🤖 AI Summary
Current AI-assisted quantum programming research predominantly focuses on Qiskit, whereas the widely adopted hybrid quantum-classical framework PennyLane lacks high-quality, semantically annotated training data—hindering large language models’ (LLMs) code generation capability for it. To address this, we introduce the first open-source, high-fidelity PennyLane-specific dataset comprising 3,347 quantum circuits, each accompanied by contextual natural-language descriptions. Our methodology encompasses systematic data collection, structured cleaning, and fine-grained semantic annotation. We further propose the first RAG-based evaluation framework tailored to PennyLane and a reproducible data refinement pipeline. Finally, we conduct LLM fine-tuning and empirical validation. Experiments demonstrate substantial improvements in both accuracy and practical utility of generated PennyLane code, enabling efficient quantum circuit development. This work fills a critical gap in LLM-driven code generation for non-Qiskit platforms and advances equitable, multi-framework progress in AI-augmented quantum programming.
📝 Abstract
Large Language Models (LLMs) offer remarkable capabilities in code generation, natural language processing, and domain-specific reasoning. Their potential in aiding quantum software development remains underexplored, particularly for the PennyLane framework-a leading platform for hybrid quantum-classical computing. To address this gap, we introduce a novel, high-quality dataset comprising 3,347 PennyLane-specific code samples of quantum circuits and their contextual descriptions, specifically curated to train/fine-tune LLM-based quantum code assistance.
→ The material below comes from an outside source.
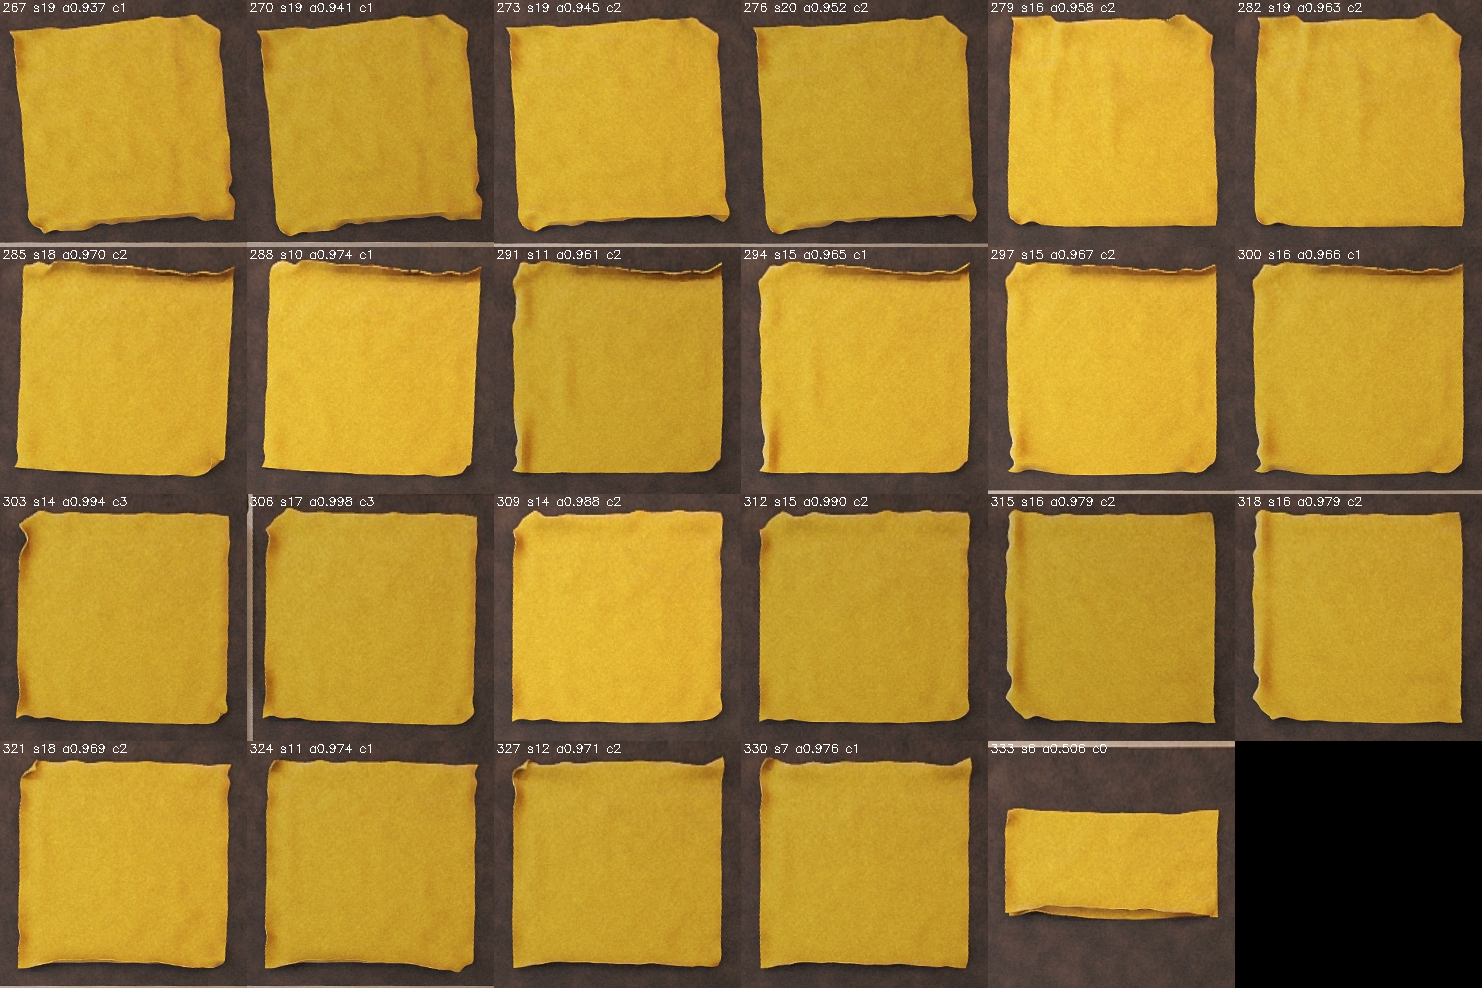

Our key contributions are threefold: (1) the automatic creation and open-source release of a comprehensive PennyLane dataset leveraging quantum computing textbooks, official documentation, and open-source repositories; (2) the development of a systematic methodology for data refinement, annotation, and formatting to optimize LLM training efficiency; and (3) a thorough evaluation, based on a Retrieval-Augmented Generation (RAG) framework, demonstrating the effectiveness of our dataset in streamlining PennyLane code generation and improving quantum development workflows. Compared to existing efforts that predominantly focus on Qiskit, our dataset significantly broadens the spectrum of quantum frameworks covered in AI-driven code assistance. By bridging this gap and providing reproducible dataset-creation methodologies, we aim to advance the field of AI-assisted quantum programming, making quantum computing more accessible to both newcomers and experienced developers.